Jadi mungkinkah salah satu gunung berapi di Antartika itu meletus?
Gunung berapi di Antartika
Meski gunung berapi di Antartika dianggap masih muda jika dibandingkan dengan gunung berapi yang ada, para ilmuwan tidak dapat membedakan apakah mereka aktif secara vulkanik atau tidak.
Saat ini hanya ada dua gunung berapi di benua tertutup es yang tergolong aktif.
Dua gunung itu adalah Pulau Deception, daratan berbentuk tapal kuda yang merupakan bagian dari Kepulauan Shetland Selatan.
Selanjutnya adalah Gunung Erebus yang memiliki puncak setinggi 3.794 meter.

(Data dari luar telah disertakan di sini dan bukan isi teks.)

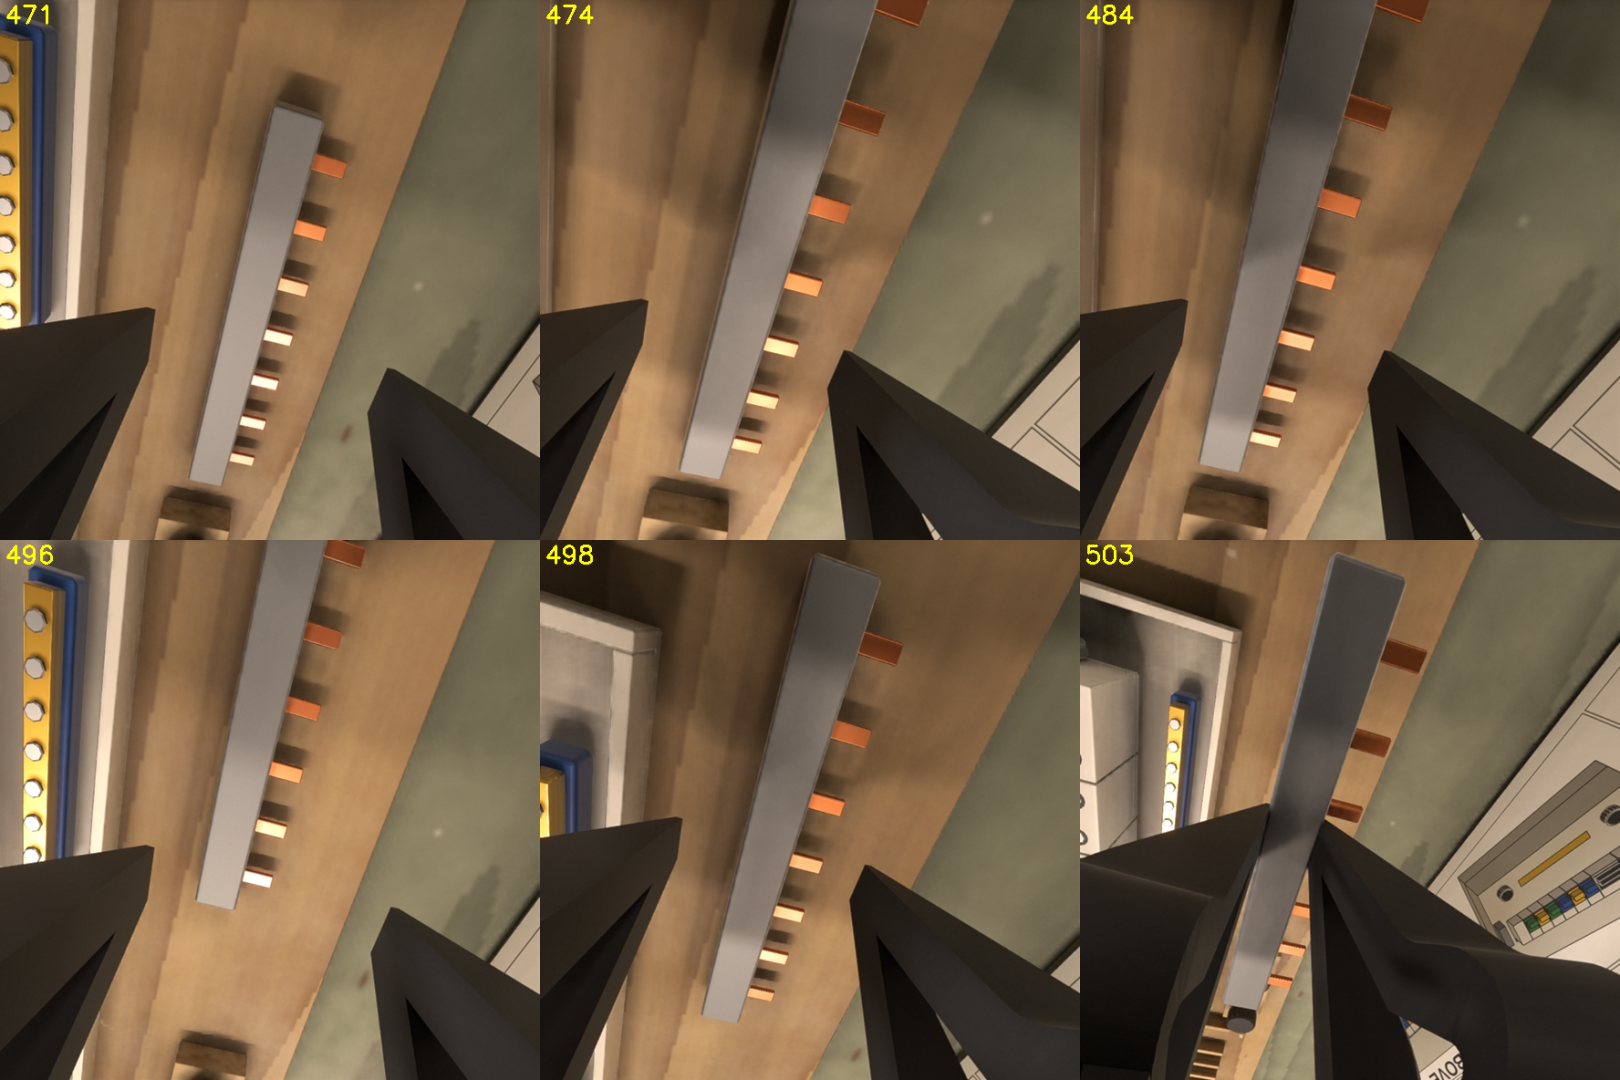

Gunung ini dianggap sebagai gunung berapi aktif paling selatan di dunia.
"Erebus terus meletus sejak tahun 1972," kata Conor Bacon, ilmuwan penelitian pascadoktoral di Lamont-Doherty Earth Observatory di Columbia University, New York.
Sejak itu, gunung Erebus diketahui mengeluarkan gumpalan gas dan uap dan bahkan kadang-kadang memuntahkan bom batu yang secara kolektif dikenal sebagai letusan strombolian.
Pulau Deception, di sisi lain adalah kaldera gunung berapi aktif yang terakhir meletus pada tahun 1970, menurut Deception Island Antarctic Specially Managed Area, yang memantau aktivitas gunung berapi di pulau itu.
Untuk saat ini, pulau diklasifikasikan sebagai 'hijau' dan diperkirakan tidak akan terjadi letusan.
Meskipun hanya ada dua gunung berapi aktif di benua ini, Antartika dipenuhi fumarol, yaitu lubang vulkanik yang melepaskan gas dan uap ke udara.
Jika kondisinya tepat, akumulasi dari ventilasi ini dapat menciptakan endapan yang dikenal sebagai menara es fumarol yang tingginya mencapai 3 meter.
Meskipun para ilmuwan terus-menerus memantau gunung berapi di Antartika dengan instrumen, sulit untuk memprediksi kapan tepatnya gunung berapi akan meletus berikutnya.
Dengan kata lain, selain dua gunung berapi aktif dan berbagai fumarol, sulit untuk mengatakan apakah ada gunung berapi lain di benua ini yang mungkin akan meletus.
Lebih lanjut, gunung Erebus dan Pulau Deception saja hanya memiliki sejumlah kecil instrumen pemantauan permanen.
Jaringan pemantauan tersebut terdiri dari seismometer untuk mendeteksi aktivitas seismik yang terkait dengan letusan gunung berapi.
Dari waktu ke waktu, para peneliti akan mengerahkan jaringan instrumen yang lebih luas untuk melakukan studi spesifik, namun hal tersebut bisa menimbulkan sejumlah tantangan logistik yang sangat besar dibandingkan gunung berapi lain yang jauh lebih mudah diakses.
“Selain tantangan logistik, instalasi permanen harus cukup kuat untuk bertahan dalam kondisi keras dan malam kutub yang panjang,” kata Bacon.